Menurut ulama sepuh ini, revolusi berbasis agama itu menjadi antitesis
Kolonialisme Barat terhadap dunia Islam.
“Ketika Barat menginginkan umat Islam
tercabik-cabik, Revolusi Islam tampil menyerukan persatuan umat. Ketika
Barat membiarkan umat Islam terbelakang, Revolusi Islam menyerukan
dukungan umat terhadap kemajuan dunia Islam dalam segala bidang
kehidupan. Dan ketika Barat memisahkan Islam dari kehidupan kaum
muslimin, Revolusi Islam justru menawarkan mengisi kehidupan masyarakat
muslim dengan nilai-nilai Islam,” ujar ulama Iran itu.

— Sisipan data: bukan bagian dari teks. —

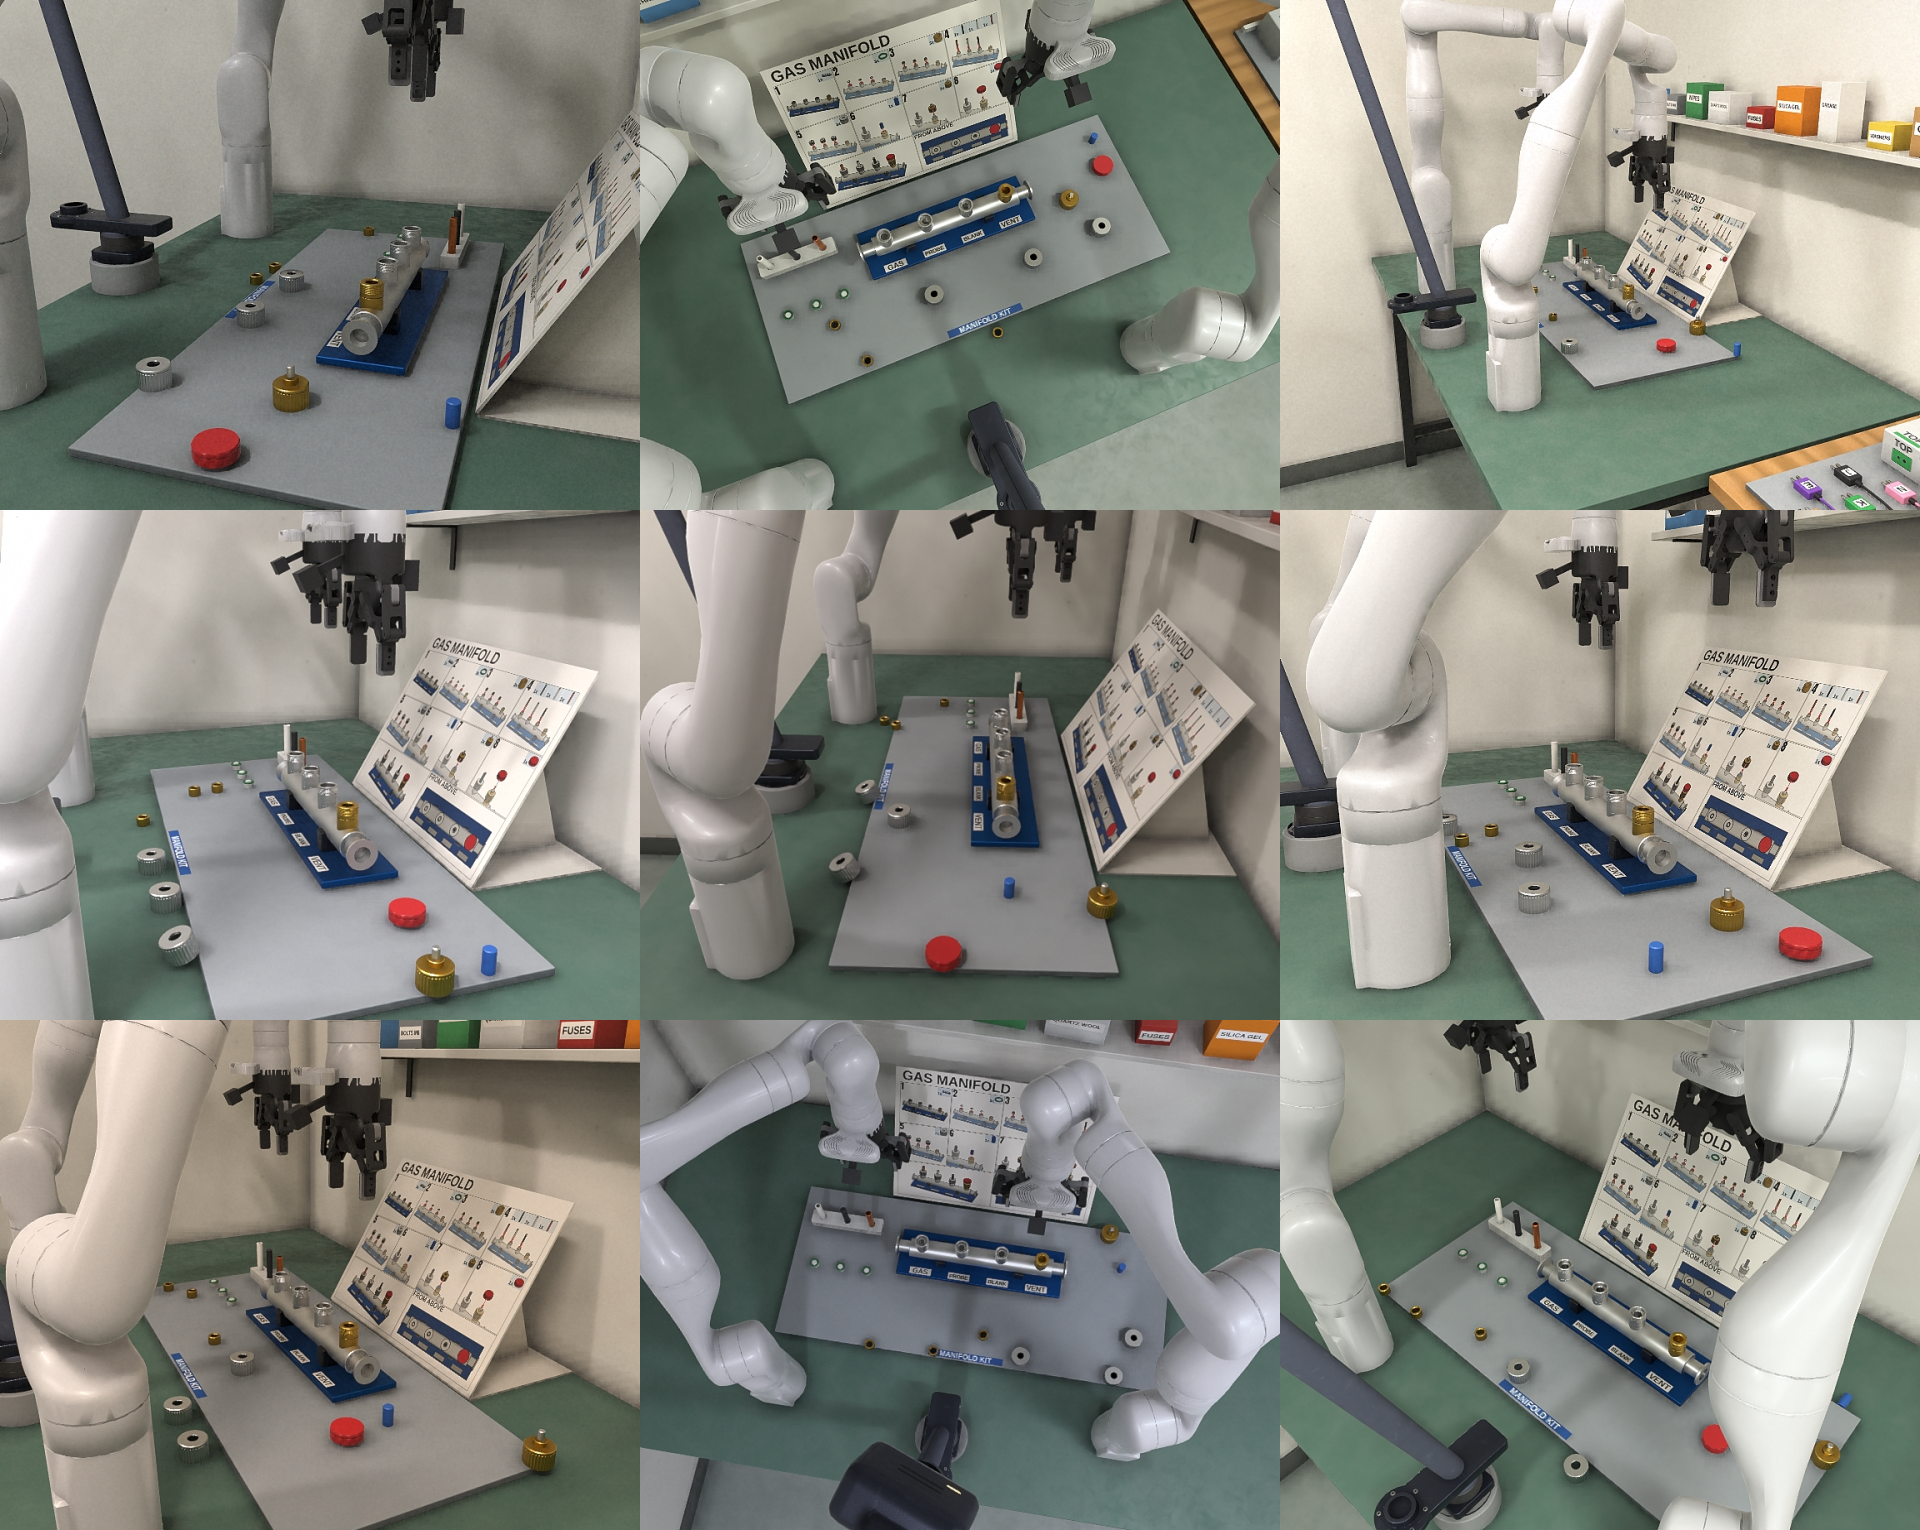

Acara ini diakhiri dengan pembacaan rekomendasi yang berisi tujuh poin penting persatuan umat Islam dunia. Pertama,
meningkatkan kesadaran umat Islam untuk terus membangun dan menjaga
persaudaraan sebagai sesama umat Islam dengan menampilkan Islam yang
damai dan penuh kasih sayang. Kedua, tidak menjadikan perbedaan
mazhab sebagai kendala dalam menjalin ukhuwah islamiah dan kerjasama
dalam berbagai kegiatan keduniaan dan keagamaan. Ketiga,
mendukung sosialisasi Deklarasi Amman (9/11/2004) yang dideklarasikan
bersama oleh 200 ulama dari lebih 50 negara, yang menegaskan bahwa
mazhab Syiah (Ja’fari dan Zaidi) sebagai bagian dari Islam.
Keempat, umat Islam Indonesia
dari berbagai mazhab bisa menjadi role model bagi umat Islam dunia
dengan hidup berdampingan dalam ikatan persaudaraan yang kuat. Kelima,
ormas dan lembaga-lembaga keislaman serta para da’i, muballig dan
cendekiawan muslim mengambil peran aktif untuk selalu mengupayakan
kokohnya persaudaraan Islam, dan menghindari dakwah yang berakibat
lemahnya ukhuwah Islamiyah. Keenam, pemerintah Indonesia
diharapkan ikut menciptakan iklim yang kondusif bagi terwujudnya
persaudaraan antarpenganut berbagai mazhab Islam dan persaudaraan di
antara sesama pemeluk agama. Ketujuh, perbedaan (ikhtilaf) di
kalangan umat Islam harus disikapi dengan mendahulukan etika dan
akhlaqul karimah demi kemaslahatan umat.
Seminar berjalan lancar, meskipun di
luar gedung ada segelintir pihak yang memaksakan sikapnya menolak
persatuan Islam. Akan tetapi kesiapan panitia dan tim keamanan dari
TNI-Polri dalam komando Wakil Rektor III UMI berhasil menghalau
gerombolan anti kebhinekaan itu. (DarutTaqrib/IRIB/Adrikna!)